Use Bayesian hierarchical model to predict new data points

Question

I have a data set $(n_i,y_i),i=0,...,10$. I modeled it as a Bayesian hierarchical beta-binomial model.

$y_i∼Binomial(n_i,p_i)$ and $p_i∼Beta(\alpha,\beta)$.

I have used MCMC to estimate $\alpha$ and $\beta$ (use the median as the estimated value).

Given a new $(n_j, y_j)$, I want to judge if it comes from the same model as the training set $(i=0,...,10)$, namely $p_j$ is significantly greater than $\theta$ (shrinkage $p_i$ from all group).

How can I use the estimated $\alpha$ and $\beta$ to compute it?

Zen · Answer 1 · 2013-03-27T00:50:37.290

1

In your notation, if you have a sample of, say, 1000 points from the posterior distribution of $\alpha$ and $\beta$ (which you probably have, since you've MCMCed the model) stored in vectors alpha and beta, you can get a sample of 1000 points from the posterior predictive distribution $y_{11}\mid y_1,\dots,y_{10}$ doing rbinom(1000, n_11, rbeta(1000, alpha, beta)). With this sample, you can compute any desired summaries, such as the posterior predictive mean, build histograms, etc. Take a careful look at these notes (especially page 7).

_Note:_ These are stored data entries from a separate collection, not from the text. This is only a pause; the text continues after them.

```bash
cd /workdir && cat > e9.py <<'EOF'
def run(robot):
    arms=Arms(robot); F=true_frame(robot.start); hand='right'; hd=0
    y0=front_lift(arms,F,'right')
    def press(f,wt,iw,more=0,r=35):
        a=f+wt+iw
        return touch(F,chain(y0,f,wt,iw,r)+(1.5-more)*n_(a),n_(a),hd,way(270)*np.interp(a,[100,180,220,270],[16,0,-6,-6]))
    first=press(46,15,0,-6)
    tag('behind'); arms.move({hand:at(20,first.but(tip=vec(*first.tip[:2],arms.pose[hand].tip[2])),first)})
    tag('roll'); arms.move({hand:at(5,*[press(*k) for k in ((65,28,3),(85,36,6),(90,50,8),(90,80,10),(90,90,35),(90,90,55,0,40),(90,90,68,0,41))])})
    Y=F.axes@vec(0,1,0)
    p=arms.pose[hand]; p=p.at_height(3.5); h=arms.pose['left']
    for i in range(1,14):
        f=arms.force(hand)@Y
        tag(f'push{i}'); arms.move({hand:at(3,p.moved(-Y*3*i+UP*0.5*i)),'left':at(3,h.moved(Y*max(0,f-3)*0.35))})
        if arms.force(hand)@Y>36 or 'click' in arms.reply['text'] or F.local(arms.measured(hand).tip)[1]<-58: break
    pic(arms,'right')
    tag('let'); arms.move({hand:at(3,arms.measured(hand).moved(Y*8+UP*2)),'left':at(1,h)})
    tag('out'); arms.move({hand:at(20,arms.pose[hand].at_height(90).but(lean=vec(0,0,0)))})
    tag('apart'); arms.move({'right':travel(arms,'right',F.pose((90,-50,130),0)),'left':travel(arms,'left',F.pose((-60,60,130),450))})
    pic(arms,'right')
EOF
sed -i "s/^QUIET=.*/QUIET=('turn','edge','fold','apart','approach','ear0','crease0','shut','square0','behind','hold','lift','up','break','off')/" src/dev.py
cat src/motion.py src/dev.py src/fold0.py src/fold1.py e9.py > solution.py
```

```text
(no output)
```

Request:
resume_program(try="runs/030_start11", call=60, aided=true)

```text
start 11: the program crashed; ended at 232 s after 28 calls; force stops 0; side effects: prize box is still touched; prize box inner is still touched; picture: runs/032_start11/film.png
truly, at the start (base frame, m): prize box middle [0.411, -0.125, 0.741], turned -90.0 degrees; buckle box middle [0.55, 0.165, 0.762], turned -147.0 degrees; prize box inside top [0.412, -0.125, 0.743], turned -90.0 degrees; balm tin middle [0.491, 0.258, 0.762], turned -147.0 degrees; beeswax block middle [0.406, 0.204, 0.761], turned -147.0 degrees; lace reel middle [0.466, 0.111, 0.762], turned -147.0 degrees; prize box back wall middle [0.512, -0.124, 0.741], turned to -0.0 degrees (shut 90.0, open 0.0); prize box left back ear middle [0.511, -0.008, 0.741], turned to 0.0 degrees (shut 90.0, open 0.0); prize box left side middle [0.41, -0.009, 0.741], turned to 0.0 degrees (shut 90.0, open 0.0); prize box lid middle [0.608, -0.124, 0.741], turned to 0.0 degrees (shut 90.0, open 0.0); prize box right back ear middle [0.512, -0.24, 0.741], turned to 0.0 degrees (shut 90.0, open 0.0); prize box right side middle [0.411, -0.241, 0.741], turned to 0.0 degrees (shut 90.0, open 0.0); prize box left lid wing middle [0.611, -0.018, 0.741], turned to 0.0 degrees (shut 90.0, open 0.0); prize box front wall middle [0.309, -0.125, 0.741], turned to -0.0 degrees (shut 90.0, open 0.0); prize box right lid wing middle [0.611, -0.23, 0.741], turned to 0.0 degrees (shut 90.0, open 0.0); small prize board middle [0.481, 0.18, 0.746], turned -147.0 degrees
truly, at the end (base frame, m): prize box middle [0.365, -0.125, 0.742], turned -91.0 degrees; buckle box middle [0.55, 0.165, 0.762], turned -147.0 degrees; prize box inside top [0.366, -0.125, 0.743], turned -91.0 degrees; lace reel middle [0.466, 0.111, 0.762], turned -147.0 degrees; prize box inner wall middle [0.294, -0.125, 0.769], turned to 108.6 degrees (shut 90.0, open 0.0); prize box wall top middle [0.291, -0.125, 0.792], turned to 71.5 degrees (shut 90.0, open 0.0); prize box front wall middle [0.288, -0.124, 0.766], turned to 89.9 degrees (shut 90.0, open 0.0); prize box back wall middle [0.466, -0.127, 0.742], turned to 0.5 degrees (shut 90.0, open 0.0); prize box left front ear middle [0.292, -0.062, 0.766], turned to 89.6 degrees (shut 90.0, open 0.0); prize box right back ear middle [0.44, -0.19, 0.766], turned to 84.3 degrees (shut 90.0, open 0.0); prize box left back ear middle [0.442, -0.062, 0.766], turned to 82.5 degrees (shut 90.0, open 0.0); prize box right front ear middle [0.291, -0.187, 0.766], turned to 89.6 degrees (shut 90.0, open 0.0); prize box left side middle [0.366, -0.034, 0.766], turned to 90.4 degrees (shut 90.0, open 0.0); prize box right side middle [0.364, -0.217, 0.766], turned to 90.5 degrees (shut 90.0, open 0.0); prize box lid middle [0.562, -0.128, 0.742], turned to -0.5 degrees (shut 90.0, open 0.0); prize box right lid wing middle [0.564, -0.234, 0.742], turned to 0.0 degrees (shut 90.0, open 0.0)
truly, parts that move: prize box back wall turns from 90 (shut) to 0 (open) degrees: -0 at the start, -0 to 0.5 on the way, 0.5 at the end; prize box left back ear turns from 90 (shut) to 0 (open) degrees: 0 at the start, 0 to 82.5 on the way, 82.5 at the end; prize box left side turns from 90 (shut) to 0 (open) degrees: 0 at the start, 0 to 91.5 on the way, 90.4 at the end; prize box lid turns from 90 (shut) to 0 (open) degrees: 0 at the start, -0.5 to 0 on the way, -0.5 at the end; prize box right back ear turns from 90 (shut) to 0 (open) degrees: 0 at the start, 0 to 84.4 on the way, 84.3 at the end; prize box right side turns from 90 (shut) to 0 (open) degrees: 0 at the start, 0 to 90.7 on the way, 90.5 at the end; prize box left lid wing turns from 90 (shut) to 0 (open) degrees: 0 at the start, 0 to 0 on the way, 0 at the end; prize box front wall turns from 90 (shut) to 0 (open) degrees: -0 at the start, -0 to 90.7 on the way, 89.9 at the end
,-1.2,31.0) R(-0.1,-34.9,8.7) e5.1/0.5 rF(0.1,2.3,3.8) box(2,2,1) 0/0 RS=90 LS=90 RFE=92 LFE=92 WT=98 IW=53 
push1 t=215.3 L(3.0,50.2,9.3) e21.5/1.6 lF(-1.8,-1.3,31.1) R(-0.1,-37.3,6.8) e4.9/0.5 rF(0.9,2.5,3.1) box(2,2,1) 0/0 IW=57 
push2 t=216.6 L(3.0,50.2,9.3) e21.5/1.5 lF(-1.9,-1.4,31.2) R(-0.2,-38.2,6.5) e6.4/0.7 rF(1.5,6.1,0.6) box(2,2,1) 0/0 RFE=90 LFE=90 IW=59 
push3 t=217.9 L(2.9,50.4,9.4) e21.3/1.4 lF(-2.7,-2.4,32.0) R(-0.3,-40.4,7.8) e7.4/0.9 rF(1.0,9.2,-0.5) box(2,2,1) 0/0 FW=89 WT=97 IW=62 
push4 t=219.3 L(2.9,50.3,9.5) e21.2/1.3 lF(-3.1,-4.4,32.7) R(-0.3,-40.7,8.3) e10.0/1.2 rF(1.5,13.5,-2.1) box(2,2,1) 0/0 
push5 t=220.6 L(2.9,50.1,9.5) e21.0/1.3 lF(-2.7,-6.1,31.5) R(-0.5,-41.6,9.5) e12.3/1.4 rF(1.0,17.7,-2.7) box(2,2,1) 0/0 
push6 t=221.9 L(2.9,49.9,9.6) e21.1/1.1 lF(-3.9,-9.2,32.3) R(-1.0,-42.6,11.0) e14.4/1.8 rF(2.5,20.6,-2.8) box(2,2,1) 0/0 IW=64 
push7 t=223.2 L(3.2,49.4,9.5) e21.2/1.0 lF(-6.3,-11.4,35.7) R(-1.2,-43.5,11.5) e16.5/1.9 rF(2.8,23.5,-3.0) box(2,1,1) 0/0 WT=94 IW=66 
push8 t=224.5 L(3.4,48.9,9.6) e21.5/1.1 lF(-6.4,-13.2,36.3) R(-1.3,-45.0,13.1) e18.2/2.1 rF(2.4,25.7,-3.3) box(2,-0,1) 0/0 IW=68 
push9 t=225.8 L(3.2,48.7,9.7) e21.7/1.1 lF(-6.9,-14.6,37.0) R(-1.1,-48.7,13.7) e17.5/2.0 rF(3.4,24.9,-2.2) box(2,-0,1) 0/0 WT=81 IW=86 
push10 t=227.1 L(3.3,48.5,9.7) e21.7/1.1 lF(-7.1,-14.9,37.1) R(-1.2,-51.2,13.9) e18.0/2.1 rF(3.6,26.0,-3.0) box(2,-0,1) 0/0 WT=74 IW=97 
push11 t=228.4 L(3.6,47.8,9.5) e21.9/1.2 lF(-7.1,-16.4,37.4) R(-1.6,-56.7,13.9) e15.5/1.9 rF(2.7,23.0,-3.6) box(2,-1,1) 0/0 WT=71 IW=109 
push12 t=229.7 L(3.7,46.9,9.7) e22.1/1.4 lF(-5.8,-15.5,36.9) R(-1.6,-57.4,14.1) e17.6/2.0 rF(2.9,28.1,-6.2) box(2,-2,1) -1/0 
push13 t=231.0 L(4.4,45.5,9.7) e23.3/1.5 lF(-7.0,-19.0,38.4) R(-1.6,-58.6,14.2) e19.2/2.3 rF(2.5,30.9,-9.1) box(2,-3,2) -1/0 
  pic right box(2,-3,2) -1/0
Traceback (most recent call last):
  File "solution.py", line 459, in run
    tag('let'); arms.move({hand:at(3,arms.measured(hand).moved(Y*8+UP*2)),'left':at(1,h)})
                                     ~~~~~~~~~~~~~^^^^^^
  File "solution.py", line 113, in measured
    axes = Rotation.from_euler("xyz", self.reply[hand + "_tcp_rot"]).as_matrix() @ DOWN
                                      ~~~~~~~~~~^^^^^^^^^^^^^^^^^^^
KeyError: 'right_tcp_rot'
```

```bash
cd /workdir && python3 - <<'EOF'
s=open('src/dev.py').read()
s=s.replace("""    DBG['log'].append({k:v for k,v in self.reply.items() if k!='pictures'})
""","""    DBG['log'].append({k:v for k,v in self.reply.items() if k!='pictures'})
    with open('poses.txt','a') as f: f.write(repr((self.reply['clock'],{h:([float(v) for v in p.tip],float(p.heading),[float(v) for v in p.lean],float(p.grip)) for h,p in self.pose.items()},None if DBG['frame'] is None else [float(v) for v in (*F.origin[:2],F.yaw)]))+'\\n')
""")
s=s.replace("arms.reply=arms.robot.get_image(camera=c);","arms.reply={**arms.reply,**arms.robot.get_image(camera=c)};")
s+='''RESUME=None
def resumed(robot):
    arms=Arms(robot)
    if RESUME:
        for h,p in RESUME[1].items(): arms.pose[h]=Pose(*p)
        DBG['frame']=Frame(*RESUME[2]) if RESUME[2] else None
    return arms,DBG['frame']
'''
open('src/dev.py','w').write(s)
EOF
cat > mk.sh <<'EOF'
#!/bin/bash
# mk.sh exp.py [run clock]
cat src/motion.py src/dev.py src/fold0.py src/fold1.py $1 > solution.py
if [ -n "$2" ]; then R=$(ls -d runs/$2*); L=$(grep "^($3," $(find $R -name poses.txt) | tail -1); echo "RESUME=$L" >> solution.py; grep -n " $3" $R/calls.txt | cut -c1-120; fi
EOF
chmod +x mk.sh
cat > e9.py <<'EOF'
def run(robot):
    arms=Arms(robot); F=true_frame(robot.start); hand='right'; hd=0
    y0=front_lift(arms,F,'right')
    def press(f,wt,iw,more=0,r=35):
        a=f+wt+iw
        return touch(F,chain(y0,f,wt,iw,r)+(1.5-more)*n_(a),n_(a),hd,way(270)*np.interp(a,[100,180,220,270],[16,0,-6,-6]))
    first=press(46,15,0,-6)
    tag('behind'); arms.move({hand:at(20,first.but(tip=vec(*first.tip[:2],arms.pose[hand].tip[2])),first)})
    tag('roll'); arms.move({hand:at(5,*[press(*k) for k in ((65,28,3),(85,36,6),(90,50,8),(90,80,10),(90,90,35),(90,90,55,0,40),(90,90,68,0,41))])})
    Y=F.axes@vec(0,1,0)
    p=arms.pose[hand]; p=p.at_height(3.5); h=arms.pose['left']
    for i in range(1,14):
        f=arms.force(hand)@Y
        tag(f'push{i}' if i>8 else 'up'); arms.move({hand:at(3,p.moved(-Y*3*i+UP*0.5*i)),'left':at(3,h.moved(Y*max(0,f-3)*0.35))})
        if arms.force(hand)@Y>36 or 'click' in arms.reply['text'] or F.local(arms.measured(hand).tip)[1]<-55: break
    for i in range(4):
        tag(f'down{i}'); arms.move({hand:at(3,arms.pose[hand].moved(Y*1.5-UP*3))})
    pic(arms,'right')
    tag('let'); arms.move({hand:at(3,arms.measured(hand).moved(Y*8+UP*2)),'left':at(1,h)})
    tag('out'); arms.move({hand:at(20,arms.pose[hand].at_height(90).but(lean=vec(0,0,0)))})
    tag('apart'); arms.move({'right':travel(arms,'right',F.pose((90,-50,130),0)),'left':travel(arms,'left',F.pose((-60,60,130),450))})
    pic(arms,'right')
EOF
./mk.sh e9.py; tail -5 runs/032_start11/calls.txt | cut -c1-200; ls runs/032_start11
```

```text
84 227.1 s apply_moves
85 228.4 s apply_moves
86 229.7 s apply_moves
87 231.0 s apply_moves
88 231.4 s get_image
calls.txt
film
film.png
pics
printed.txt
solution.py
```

edited Mar 27 '13 at 00:50

answered Mar 27 '13 at 00:02

Zen

24,121

Thanks Zen. Given a new data point (nj,yj), I want to get the posterior probability (or something else ) that can illustrate pj is greater than p or equal to p . However, i can not write the formula of this posterior predictive distribution. What all I did is a MCMC for α , β and p. Should I incorporate the posterior predictive distribution into the process of MCMC. – user22062 Mar 27 '13 at 01:50
The histogram that I've told you about gives the probability of each possible $y_{11}$, given the information in the training sample. If the probability of the observed $y_{11}$ is "high enough", then your model is predicting things well, and this gives a good "score" to your model and prior. – Zen Mar 27 '13 at 03:15
How did you compute the posterior of $\alpha,\beta$? Did you use BUGS, or did you code it yourself? Please, show us your code. – Zen Mar 27 '13 at 03:19
I used R to code this part. The key is to use the a combination of Gibbs and Metropolis-Hastings to draw α , β and p from the posterior distributions. The iteration is 1000. The demo R code is from http://www.stat.cmu.edu/~brian/724/week06/lec15-mcmc2.pdf – user22062 Mar 27 '13 at 04:43

Faheem Mitha · Answer 2 · 2013-03-27T09:52:37.867

0

In Bayesian statistics, such predictions as usually done using the posterior predictive distribution, not by estimating the parameters directly. See the Wikipedia page on the posterior predictive distribution.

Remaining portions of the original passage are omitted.